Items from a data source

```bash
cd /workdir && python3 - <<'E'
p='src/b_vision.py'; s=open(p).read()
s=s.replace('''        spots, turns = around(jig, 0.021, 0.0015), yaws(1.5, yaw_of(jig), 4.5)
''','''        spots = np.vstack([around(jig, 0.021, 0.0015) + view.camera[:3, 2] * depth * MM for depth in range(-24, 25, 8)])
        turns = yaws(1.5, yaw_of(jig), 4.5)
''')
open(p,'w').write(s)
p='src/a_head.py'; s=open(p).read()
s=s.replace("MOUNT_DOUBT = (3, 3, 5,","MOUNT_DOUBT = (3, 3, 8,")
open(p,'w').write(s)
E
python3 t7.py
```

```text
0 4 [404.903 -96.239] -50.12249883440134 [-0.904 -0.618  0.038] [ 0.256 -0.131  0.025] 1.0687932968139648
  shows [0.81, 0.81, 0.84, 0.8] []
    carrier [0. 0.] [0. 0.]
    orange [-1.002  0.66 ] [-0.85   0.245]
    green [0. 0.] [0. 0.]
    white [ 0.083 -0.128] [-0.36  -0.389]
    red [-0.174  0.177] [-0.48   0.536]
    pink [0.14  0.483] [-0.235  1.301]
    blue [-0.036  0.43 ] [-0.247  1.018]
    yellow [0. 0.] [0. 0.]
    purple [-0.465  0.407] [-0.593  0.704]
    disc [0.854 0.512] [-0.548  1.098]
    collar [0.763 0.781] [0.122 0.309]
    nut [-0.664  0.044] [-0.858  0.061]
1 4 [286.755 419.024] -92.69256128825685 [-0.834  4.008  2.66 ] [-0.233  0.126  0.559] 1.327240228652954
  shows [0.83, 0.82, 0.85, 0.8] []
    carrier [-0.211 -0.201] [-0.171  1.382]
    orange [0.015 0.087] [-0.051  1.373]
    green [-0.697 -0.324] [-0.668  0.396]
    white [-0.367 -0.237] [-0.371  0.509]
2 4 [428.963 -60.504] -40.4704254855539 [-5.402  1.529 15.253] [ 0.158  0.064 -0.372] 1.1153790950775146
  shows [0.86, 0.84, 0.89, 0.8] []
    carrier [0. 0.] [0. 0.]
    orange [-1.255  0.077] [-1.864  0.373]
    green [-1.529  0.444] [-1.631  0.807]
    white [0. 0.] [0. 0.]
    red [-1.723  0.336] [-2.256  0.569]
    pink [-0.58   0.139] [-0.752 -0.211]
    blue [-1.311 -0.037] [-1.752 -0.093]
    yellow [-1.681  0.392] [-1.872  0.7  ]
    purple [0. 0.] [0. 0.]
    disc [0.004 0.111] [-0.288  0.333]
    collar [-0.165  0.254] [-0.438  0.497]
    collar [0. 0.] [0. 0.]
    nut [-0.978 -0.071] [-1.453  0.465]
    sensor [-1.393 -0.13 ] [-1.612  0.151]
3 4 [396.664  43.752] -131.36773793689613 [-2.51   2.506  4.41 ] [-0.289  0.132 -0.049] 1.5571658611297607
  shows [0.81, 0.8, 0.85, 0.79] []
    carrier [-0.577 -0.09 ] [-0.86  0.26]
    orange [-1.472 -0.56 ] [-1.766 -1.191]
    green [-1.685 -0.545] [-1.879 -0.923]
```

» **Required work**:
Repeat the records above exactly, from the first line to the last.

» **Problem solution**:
```bash
cd /workdir && python3 - <<'E'
p='src/b_vision.py'; s=open(p).read()
s=s.replace('''        spots, turns = around(jig, 0.021, 0.0015), yaws(1.5, yaw_of(jig), 4.5)
''','''        spots = np.vstack([around(jig, 0.021, 0.0015) + view.camera[:3, 2] * depth * MM for depth in range(-24, 25, 8)])
        turns = yaws(1.5, yaw_of(jig), 4.5)
''')
open(p,'w').write(s)
p='src/a_head.py'; s=open(p).read()
s=s.replace("MOUNT_DOUBT = (3, 3, 5,","MOUNT_DOUBT = (3, 3, 8,")
open(p,'w').write(s)
E
python3 t7.py
```

```text
0 4 [404.903 -96.239] -50.12249883440134 [-0.904 -0.618  0.038] [ 0.256 -0.131  0.025] 1.0687932968139648
  shows [0.81, 0.81, 0.84, 0.8] []
    carrier [0. 0.] [0. 0.]
    orange [-1.002  0.66 ] [-0.85   0.245]
    green [0. 0.] [0. 0.]
    white [ 0.083 -0.128] [-0.36  -0.389]
    red [-0.174  0.177] [-0.48   0.536]
    pink [0.14  0.483] [-0.235  1.301]
    blue [-0.036  0.43 ] [-0.247  1.018]
    yellow [0. 0.] [0. 0.]
    purple [-0.465  0.407] [-0.593  0.704]
    disc [0.854 0.512] [-0.548  1.098]
    collar [0.763 0.781] [0.122 0.309]
    nut [-0.664  0.044] [-0.858  0.061]
1 4 [286.755 419.024] -92.69256128825685 [-0.834  4.008  2.66 ] [-0.233  0.126  0.559] 1.327240228652954
  shows [0.83, 0.82, 0.85, 0.8] []
    carrier [-0.211 -0.201] [-0.171  1.382]
    orange [0.015 0.087] [-0.051  1.373]
    green [-0.697 -0.324] [-0.668  0.396]
    white [-0.367 -0.237] [-0.371  0.509]
2 4 [428.963 -60.504] -40.4704254855539 [-5.402  1.529 15.253] [ 0.158  0.064 -0.372] 1.1153790950775146
  shows [0.86, 0.84, 0.89, 0.8] []
    carrier [0. 0.] [0. 0.]
    orange [-1.255  0.077] [-1.864  0.373]
    green [-1.529  0.444] [-1.631  0.807]
    white [0. 0.] [0. 0.]
    red [-1.723  0.336] [-2.256  0.569]
    pink [-0.58   0.139] [-0.752 -0.211]
    blue [-1.311 -0.037] [-1.752 -0.093]
    yellow [-1.681  0.392] [-1.872  0.7  ]
    purple [0. 0.] [0. 0.]
    disc [0.004 0.111] [-0.288  0.333]
    collar [-0.165  0.254] [-0.438  0.497]
    collar [0. 0.] [0. 0.]
    nut [-0.978 -0.071] [-1.453  0.465]
    sensor [-1.393 -0.13 ] [-1.612  0.151]
3 4 [396.664  43.752] -131.36773793689613 [-2.51   2.506  4.41 ] [-0.289  0.132 -0.049] 1.5571658611297607
  shows [0.81, 0.8, 0.85, 0.79] []
    carrier [-0.577 -0.09 ] [-0.86  0.26]
    orange [-1.472 -0.56 ] [-1.766 -1.191]
    green [-1.685 -0.545] [-1.879 -0.923]
```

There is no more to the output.